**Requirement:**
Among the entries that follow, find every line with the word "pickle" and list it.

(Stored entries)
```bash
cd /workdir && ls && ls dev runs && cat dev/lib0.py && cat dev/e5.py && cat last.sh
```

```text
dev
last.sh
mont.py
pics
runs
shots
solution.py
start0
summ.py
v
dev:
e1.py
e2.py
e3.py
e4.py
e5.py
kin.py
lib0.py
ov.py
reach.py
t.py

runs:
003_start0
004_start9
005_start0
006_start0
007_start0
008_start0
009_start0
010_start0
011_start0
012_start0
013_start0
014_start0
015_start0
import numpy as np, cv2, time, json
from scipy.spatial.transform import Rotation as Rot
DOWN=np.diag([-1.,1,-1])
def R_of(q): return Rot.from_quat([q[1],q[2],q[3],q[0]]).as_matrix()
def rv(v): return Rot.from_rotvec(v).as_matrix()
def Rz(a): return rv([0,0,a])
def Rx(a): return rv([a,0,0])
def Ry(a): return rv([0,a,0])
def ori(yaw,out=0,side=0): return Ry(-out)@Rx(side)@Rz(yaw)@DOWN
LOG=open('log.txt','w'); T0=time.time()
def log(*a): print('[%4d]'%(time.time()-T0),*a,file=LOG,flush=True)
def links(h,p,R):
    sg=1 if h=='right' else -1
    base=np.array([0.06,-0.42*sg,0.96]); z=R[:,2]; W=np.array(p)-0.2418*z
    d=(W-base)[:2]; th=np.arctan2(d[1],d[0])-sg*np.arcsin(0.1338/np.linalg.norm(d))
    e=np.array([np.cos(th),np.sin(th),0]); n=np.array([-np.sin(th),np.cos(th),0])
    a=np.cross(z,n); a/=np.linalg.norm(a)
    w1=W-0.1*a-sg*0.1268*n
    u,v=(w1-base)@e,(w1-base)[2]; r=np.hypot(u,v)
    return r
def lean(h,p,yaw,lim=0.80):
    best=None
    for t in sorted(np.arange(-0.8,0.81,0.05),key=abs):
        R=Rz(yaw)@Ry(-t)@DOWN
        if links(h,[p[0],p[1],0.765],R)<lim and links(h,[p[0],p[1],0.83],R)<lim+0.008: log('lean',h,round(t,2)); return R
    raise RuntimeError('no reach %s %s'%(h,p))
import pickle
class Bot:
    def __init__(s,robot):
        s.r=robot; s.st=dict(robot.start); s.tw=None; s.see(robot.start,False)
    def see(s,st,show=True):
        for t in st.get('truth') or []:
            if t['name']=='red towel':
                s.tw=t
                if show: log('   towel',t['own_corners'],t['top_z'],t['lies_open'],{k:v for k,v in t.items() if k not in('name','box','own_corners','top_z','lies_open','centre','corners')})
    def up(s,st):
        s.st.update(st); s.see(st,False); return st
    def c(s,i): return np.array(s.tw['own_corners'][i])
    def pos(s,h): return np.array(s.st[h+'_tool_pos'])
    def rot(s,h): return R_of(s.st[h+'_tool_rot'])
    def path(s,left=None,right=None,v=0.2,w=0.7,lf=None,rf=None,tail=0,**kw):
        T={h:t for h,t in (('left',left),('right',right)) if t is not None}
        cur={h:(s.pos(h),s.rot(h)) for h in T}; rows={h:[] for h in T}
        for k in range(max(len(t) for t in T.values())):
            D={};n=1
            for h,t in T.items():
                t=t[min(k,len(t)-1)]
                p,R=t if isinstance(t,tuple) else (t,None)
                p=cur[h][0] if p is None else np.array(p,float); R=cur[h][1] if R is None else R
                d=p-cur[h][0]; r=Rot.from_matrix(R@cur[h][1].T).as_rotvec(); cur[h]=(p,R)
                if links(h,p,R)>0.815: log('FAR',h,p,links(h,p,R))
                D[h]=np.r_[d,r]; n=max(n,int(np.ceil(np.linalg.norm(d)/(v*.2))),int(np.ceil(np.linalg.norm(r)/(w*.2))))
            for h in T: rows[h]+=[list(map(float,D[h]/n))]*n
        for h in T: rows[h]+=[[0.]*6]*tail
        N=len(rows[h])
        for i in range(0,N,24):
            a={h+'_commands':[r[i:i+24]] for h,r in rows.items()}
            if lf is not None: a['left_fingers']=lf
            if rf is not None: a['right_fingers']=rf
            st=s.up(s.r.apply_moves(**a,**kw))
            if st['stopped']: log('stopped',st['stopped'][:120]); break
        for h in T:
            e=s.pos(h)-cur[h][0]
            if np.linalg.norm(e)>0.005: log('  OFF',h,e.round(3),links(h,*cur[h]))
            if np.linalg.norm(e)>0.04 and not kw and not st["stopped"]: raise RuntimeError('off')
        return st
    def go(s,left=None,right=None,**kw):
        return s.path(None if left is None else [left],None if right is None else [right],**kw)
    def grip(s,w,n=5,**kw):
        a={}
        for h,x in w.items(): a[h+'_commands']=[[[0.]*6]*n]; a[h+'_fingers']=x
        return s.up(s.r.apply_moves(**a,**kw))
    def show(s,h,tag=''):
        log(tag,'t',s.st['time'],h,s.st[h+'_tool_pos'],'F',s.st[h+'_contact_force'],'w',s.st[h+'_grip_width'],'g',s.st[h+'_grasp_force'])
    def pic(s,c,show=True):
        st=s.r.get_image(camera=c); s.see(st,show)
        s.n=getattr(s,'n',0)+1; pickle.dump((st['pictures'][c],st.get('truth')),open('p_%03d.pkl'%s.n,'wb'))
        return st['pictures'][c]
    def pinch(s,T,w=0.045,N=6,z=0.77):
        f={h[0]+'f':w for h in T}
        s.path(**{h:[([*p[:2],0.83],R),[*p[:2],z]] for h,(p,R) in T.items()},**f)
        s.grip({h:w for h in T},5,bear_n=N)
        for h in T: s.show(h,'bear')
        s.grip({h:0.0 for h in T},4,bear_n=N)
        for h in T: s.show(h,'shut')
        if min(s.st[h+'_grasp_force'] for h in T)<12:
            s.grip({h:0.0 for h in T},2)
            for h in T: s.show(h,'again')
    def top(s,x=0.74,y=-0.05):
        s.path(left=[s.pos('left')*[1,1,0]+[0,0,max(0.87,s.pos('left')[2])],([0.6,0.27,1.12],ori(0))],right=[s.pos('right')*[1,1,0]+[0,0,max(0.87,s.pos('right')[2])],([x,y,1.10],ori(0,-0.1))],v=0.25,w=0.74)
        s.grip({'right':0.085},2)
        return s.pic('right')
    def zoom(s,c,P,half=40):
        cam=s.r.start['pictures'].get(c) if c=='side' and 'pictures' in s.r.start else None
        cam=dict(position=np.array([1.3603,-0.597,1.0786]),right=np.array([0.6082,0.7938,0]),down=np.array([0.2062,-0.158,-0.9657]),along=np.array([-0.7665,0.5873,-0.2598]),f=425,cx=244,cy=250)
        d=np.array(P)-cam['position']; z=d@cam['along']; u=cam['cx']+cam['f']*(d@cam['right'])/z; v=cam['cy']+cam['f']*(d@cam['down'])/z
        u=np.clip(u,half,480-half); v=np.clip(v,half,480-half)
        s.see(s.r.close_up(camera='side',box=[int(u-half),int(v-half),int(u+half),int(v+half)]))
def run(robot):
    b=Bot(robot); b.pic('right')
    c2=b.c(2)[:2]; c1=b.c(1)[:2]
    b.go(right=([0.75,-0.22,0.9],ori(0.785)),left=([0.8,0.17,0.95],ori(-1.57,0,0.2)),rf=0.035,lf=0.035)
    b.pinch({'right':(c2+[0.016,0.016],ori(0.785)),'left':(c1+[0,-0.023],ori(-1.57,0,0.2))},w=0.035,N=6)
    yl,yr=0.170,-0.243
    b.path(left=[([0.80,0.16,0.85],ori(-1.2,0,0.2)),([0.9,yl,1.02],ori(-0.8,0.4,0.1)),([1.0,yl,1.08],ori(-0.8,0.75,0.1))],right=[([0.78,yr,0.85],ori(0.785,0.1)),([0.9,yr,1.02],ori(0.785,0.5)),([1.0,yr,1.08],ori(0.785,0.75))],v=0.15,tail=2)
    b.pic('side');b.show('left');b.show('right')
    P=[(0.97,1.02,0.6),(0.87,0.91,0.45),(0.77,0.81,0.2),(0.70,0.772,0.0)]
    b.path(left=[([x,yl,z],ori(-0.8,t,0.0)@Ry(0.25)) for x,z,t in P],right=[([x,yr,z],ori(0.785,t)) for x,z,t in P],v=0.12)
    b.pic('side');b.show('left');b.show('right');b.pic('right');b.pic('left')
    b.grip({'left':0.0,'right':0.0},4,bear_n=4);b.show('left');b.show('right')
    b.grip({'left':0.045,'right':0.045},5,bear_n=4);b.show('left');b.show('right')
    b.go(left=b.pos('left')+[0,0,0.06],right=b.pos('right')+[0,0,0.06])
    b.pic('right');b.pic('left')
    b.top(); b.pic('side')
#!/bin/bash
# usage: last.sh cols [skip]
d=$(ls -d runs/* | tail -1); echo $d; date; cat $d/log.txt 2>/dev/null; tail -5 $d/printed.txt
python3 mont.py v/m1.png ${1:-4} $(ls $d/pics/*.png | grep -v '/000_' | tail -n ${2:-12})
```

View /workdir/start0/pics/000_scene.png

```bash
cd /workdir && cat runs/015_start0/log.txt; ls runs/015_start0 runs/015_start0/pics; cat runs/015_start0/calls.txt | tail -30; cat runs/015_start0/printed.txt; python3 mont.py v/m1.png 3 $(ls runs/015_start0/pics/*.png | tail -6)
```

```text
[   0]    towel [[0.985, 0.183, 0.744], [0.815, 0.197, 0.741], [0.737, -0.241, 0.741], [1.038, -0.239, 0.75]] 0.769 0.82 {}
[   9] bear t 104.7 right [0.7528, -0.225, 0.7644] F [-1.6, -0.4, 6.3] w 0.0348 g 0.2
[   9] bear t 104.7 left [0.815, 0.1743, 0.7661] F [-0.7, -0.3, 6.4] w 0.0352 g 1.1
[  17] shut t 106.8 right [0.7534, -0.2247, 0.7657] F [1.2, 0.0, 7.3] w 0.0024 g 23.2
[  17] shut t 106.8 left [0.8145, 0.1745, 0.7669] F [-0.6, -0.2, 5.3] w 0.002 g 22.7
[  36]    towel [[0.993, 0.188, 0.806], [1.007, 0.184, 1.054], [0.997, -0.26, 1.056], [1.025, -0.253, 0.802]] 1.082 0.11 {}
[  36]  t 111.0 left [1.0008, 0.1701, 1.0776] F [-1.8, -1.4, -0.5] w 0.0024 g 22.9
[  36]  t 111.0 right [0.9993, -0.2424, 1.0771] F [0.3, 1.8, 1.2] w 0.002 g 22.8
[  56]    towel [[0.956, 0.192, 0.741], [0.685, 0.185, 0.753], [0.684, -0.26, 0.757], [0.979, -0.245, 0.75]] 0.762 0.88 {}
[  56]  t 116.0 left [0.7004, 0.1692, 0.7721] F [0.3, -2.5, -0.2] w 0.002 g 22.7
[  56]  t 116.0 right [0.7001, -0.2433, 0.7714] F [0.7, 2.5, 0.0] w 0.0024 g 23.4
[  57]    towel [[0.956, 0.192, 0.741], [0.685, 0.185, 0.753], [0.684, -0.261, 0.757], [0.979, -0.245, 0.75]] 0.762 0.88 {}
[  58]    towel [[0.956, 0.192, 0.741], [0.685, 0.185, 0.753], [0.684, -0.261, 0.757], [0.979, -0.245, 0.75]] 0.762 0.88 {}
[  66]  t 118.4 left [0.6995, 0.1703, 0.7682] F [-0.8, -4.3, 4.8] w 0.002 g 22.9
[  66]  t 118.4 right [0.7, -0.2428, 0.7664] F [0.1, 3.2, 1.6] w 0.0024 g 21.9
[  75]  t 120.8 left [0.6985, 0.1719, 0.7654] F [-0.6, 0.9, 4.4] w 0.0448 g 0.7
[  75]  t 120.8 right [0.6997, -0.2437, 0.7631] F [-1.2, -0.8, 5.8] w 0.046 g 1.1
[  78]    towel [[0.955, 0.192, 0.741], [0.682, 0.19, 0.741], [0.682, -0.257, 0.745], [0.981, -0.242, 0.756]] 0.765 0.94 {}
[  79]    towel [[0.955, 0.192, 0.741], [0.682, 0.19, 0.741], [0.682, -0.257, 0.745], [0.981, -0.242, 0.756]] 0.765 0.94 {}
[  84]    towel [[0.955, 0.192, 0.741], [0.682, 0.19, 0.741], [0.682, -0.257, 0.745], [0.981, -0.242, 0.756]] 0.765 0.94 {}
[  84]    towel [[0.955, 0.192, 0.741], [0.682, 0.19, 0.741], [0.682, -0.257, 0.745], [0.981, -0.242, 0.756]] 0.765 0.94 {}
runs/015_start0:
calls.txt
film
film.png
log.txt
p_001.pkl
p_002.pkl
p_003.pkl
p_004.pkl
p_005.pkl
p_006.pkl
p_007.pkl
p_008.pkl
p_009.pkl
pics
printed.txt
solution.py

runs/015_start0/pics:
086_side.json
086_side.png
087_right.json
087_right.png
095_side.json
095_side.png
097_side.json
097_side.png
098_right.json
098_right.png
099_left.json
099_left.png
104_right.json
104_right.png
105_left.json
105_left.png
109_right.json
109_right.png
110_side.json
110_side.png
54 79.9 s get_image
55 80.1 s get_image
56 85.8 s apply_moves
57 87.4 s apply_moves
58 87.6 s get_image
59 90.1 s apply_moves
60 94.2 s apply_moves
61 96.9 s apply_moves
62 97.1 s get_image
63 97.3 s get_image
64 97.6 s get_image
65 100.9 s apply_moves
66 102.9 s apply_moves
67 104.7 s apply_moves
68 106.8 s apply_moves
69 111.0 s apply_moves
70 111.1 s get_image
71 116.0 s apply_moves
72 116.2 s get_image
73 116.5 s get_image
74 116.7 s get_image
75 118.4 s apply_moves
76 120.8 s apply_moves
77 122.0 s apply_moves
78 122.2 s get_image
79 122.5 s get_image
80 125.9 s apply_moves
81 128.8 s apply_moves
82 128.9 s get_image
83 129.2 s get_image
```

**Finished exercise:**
import pickle
        s.n=getattr(s,'n',0)+1; pickle.dump((st['pictures'][c],st.get('truth')),open('p_%03d.pkl'%s.n,'wb'))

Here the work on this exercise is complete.